Item 1. | Security and Issuer. |
This statement on Schedule 13D (this “Schedule 13D”) relates to the shares of common stock, par value $0.0001 per share, (the “Common Stock”) of FaZe Holdings Inc., a Delaware corporation (the “Issuer”, the “Company” or “FaZe”), whose principal executive offices are located at 720 N. Cahuenga Blvd., Los Angeles, CA 90038.
Item 2. | Identity and Background. |
This Schedule 13D is filed by Paul Hamilton, a United States citizen, AEV Esports, LLC, a Delaware limited liability company (“AEV”), Cox Corporate Services, Inc., a Delaware corporation (“Cox Corporate”), and Cox Enterprises, Inc., a Delaware corporation (“Cox Enterprises”) (collectively, the “Reporting Persons”). Cox Corporate is the controlling member of AEV. Cox Corporate is a wholly owned subsidiary of Cox Enterprises. The trustees of the Cox Family Voting Trust u/a/d 7/26/13, consisting of James C. Kennedy, Alexander C. Taylor, and John M. Dyer (the “Trustees”), are responsible for appointing all of the members of the board of directors of Cox Enterprises. Because the board of directors of Cox Enterprises (each of whom disclaim any beneficial ownership of any shares that may be deemed to be beneficially owned by Cox Enterprises) collectively (and not individually) exercise voting and dispositive power with respect to the shares, each of the Trustees disclaim any beneficial ownership of any shares that may be deemed to be beneficially owned by Cox Enterprises.
The address of the principal business office of Cox Corporate and Cox Enterprises is 6205 Peachtree Dunwoody Road, Atlanta, Georgia 30328. The principal business address for AEV is 6205 Peachtree Dunwoody Road, Atlanta, Georgia 30328. The business address of Mr. Hamilton is c/o AEV Esports, LLC, 6205 Peachtree Dunwoody Road, Atlanta, Georgia 30328.
The principal business of Cox Enterprises and Cox Corporate is communications and the automotive industries. The principal business of AEV is the ownership and operation of certain esports ventures. Mr. Hamilton is President and CEO of AEV and a member of the board of the directors of the Issuer.
The name, business address, present principal occupation or employment and citizenship of each director and executive officer of AEV, Cox Corporate, and Cox Enterprises is set forth in Exhibit 1.

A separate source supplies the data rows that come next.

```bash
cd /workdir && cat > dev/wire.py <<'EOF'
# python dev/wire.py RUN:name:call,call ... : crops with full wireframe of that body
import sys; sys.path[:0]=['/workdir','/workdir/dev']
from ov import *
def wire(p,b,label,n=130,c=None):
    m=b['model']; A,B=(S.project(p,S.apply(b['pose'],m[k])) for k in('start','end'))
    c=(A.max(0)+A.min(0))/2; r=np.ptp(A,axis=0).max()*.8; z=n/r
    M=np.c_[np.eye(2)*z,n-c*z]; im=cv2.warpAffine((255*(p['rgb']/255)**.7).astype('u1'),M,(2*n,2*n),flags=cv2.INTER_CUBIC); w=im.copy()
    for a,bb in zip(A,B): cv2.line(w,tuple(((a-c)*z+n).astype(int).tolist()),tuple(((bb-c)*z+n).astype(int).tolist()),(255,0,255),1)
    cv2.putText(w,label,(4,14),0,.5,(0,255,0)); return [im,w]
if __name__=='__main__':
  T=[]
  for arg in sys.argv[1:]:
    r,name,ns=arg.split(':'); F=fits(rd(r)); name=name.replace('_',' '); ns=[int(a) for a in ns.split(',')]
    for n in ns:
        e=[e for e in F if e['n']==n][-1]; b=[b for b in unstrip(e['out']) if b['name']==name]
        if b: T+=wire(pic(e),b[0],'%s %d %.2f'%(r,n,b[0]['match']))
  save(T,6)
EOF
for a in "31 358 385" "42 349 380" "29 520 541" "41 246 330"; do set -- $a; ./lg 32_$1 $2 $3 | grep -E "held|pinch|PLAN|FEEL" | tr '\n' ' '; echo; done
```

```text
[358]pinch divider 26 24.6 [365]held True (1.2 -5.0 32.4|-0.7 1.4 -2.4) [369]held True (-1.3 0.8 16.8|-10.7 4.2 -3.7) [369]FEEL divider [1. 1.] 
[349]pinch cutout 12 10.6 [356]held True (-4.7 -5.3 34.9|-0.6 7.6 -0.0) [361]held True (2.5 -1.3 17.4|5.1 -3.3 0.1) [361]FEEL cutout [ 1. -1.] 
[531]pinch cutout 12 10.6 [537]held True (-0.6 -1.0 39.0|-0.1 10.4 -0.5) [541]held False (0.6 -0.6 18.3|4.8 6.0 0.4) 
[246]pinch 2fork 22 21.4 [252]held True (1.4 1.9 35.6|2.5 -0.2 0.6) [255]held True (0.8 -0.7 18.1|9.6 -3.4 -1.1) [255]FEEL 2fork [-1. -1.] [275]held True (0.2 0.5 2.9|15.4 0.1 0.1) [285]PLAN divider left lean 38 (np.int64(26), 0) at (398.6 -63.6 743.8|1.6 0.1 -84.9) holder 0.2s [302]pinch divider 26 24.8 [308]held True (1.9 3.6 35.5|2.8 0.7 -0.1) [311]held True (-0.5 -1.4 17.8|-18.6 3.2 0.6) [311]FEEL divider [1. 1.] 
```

None of the Reporting Persons, nor, to the knowledge of the Reporting Persons, any of the persons listed in Exhibit 1, have during the last five years has been convicted in a criminal proceeding (excluding traffic violations or similar misdemeanors) or been a party to a civil proceeding of a judicial or administrative body of competent jurisdiction and, as a result of such proceeding, was or is subject to a judgment, decree or final order enjoining future violations of, or prohibiting or mandating activities subject to, federal or state securities laws or finding any violation with respect to such laws.
Item 3. | Source and Amount of Funds or Other Consideration. |
On October 24, 2021, the Issuer, previously known as B. Riley Principal 150 Merger Corp., a Delaware corporation (“BRPM”), BRPM Merger Sub, Inc., a Delaware corporation and a direct, wholly owned subsidiary of BRPM (“Merger Sub”), and FaZe Clan Inc., a Delaware corporation (“Legacy FaZe”), entered into an Agreement and Plan of Merger, as amended on December 29, 2021 and March 10, 2022 (the “Merger Agreement”), pursuant to which, among other transactions, Merger Sub merged with and into Legacy FaZe (the “Merger”), whereupon the separate corporate existence of Merger Sub ceased and Legacy FaZe continued as the surviving corporation in the Merger as a wholly owned subsidiary of BRPM (the Merger with the other transactions described in the Merger Agreement, the “Business Combination”). In connection with the closing of the Business Combination (the “Closing”), BRPM changed its name to “FaZe Holdings Inc.” The Business Combination closed on July 19, 2022 (the “Closing Date”).
Pursuant to the terms of the Merger Agreement, each share of Legacy FaZe common stock outstanding immediately prior to the Closing (including the Legacy FaZe common stock issued upon the exercise of Legacy FaZe common stock purchase warrants and the conversion of the Legacy FaZe Notes and Legacy FaZe’s preferred stock) was cancelled and converted into the right to receive shares of Common Stock, including Earnout Shares (as defined in the Merger Agreement). In the Business Combination (not including shares received in a concurrent private placement), AEV Esports, LLC received 3,096,908 shares of Common Stock and 245,452 Earnout Shares.